Y agregó un factor de carácter estructural: la caída demográfica. “Los hogares son más chicos, hay menos niños y menos bocas que alimentar dentro de un mismo ingreso”, describió, aclarando que se trata de una tendencia de largo plazo.

Sin embargo, Salvia aseguró que estos avances no siempre se perciben en el bolsillo. Esto se debe, detalló, a un cambio en los precios relativos desde 2024: en el último trimestre, tarifas como transporte, electricidad, agua y comunicaciones aumentaron por encima del índice general de precios.

Al mismo tiempo, describió: “Las clases medias bajas dicen: ‘¿Cómo puede ser que sea menos pobre si no me alcanza y no tengo más plata para consumir?’”.

Según explicó, esto se debe a un cambio en la estructura del gasto de los hogares. “Buena parte del ingreso hoy se destina a pagar tarifas. Son servicios que antes también se tenían, pero ahora se pagan más caros”, señaló. Como consecuencia, el ingreso disponible para otros consumos se reduce.

En ese marco, si bien los alimentos han bajado en términos relativos, otros gastos esenciales limitan la capacidad de consumo. “No podés arreglar tu casa, no podés comprar determinados bienes o servicios que necesitás, no podés invertir más en educación”, enumeró.

Esto genera una percepción contradictoria: “La gente te dice: ‘Estoy más pobre, no menos pobre que antes’”.

LA PARADOJA DE LAS ESTADISTICAS

Para Salvia, esta situación refleja una tensión de fondo: “Hay una paradoja entre la estadística de la pobreza y la capacidad de consumo”. Mientras el indicador muestra una mejora, no necesariamente capta las restricciones reales que enfrentan los hogares en su vida cotidiana.

Por otra parte, Salvia advirtió que “la medición de la pobreza va perdiendo vigencia, sobre todo en su comparabilidad hacia atrás”, aunque remarcó que “hay una mejora en la situación económico-social de la gente” tanto respecto del año pasado como en relación con el peor momento del último semestre de 2023.

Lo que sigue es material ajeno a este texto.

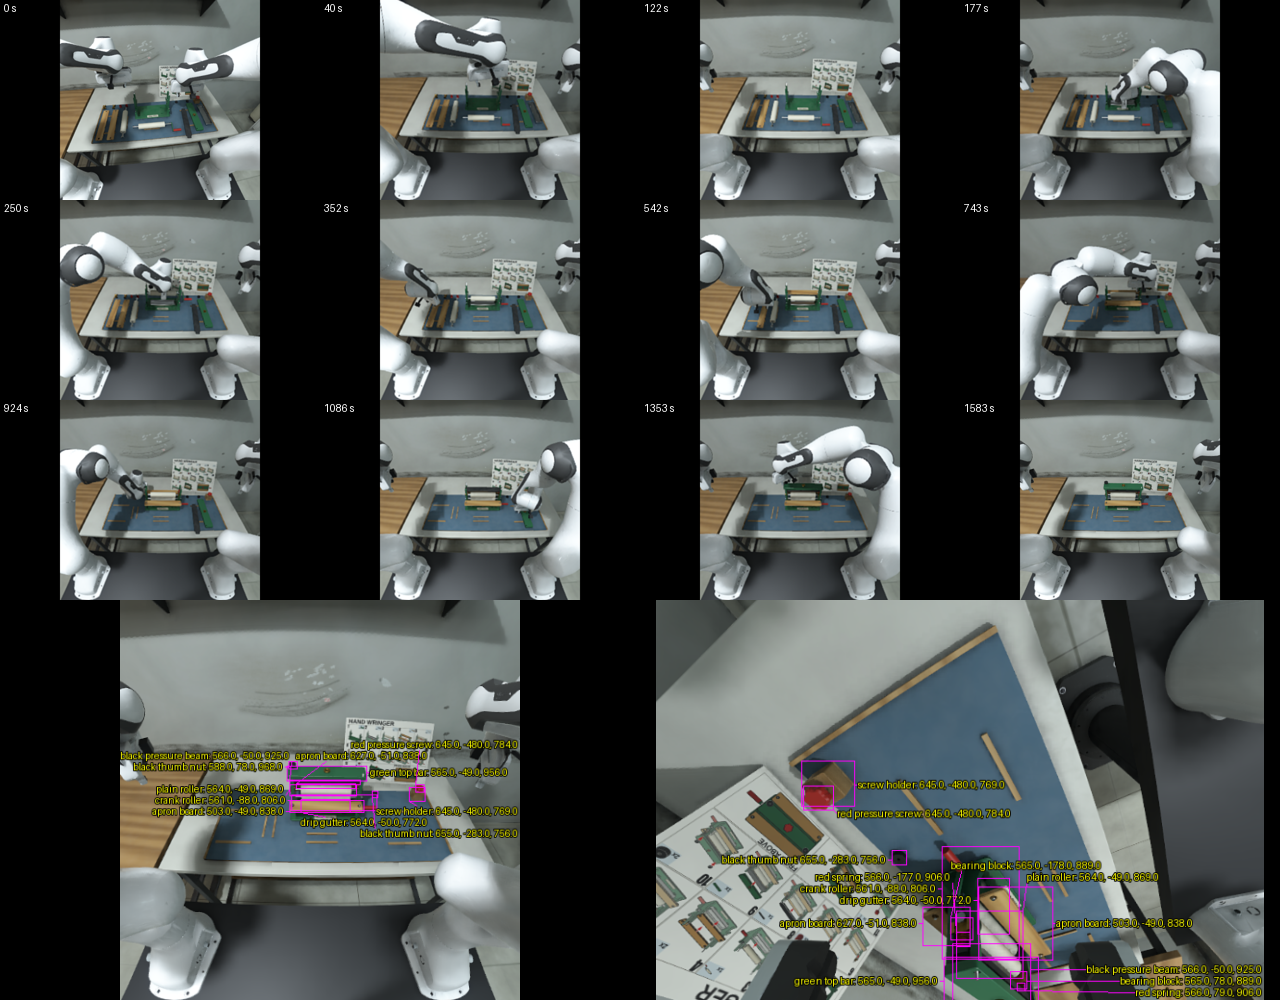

Según explicó, la mejora es “sustantiva”, principalmente por la caída de la inflación, que permitió una recuperación relativa. Sin embargo, al comparar la capacidad de consumo actual con otros períodos, aclaró: “No hemos llegado a niveles como los de 2015, cuando la pobreza se ubicaba en torno al 28%–29%, ni tampoco a los alcanzados en 2018″.

“Estamos llegando a una situación pospandemia. Es decir, estamos mucho mejor, pero estamos tan mal como cuando salimos de la pandemia, en un momento de recuperación”, sostuvo.

En cuanto a la evolución reciente, señaló que el tercer trimestre mostraba niveles de pobreza de “26% o casi 27%”, mientras que en el cuarto trimestre —con un componente estacional— se elevó a “29,5%”. Para el primer trimestre del año, indicó que la tendencia “es como si se hubiese revertido la caída, se hubiese estabilizado y estuviese aumentando”.

Al analizar el fenómeno en perspectiva histórica, Salvia subrayó que “la Argentina nunca ha podido bajar de un 29%–30% de pobreza” en los últimos 20 años. “La pobreza estructural argentina pone un límite porque no hay buenos empleos porque los empleos están precarizados, porque no se está creando empleo y porque las remuneraciones del sector privado formal no están creciendo significativamente”.